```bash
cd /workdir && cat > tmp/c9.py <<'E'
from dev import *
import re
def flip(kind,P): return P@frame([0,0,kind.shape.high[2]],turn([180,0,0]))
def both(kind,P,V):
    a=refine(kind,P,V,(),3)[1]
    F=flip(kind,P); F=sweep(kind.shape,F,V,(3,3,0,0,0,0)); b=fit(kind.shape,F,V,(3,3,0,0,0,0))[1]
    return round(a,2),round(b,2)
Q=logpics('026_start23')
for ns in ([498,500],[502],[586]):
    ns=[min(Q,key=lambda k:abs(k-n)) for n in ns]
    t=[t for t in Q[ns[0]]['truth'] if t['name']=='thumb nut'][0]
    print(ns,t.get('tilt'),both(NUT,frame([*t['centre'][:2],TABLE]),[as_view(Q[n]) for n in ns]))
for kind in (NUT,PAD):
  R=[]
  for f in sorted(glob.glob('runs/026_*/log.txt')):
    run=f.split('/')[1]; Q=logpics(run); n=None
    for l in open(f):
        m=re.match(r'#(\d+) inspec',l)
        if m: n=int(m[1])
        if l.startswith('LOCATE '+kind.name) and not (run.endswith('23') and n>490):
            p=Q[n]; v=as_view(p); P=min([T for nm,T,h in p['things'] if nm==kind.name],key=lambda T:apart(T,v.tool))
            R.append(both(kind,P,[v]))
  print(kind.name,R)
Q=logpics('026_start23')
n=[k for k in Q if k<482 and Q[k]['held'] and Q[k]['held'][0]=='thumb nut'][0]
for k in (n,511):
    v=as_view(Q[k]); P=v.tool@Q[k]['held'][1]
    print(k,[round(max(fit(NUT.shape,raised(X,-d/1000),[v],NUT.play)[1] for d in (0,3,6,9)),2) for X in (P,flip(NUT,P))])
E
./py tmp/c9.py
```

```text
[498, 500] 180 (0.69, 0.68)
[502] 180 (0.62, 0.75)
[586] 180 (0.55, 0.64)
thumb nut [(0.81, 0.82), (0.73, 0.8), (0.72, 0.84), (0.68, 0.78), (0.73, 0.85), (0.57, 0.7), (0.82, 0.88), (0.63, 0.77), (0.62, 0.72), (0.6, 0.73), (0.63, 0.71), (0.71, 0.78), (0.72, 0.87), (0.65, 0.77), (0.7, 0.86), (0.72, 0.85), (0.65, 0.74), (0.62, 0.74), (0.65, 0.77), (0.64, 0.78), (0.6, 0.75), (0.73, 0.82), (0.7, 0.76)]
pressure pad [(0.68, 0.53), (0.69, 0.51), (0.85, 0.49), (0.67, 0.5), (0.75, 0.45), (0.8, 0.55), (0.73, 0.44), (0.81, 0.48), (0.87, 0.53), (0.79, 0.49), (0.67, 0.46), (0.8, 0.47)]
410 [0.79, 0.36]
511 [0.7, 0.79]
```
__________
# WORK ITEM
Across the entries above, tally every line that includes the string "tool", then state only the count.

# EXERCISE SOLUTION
2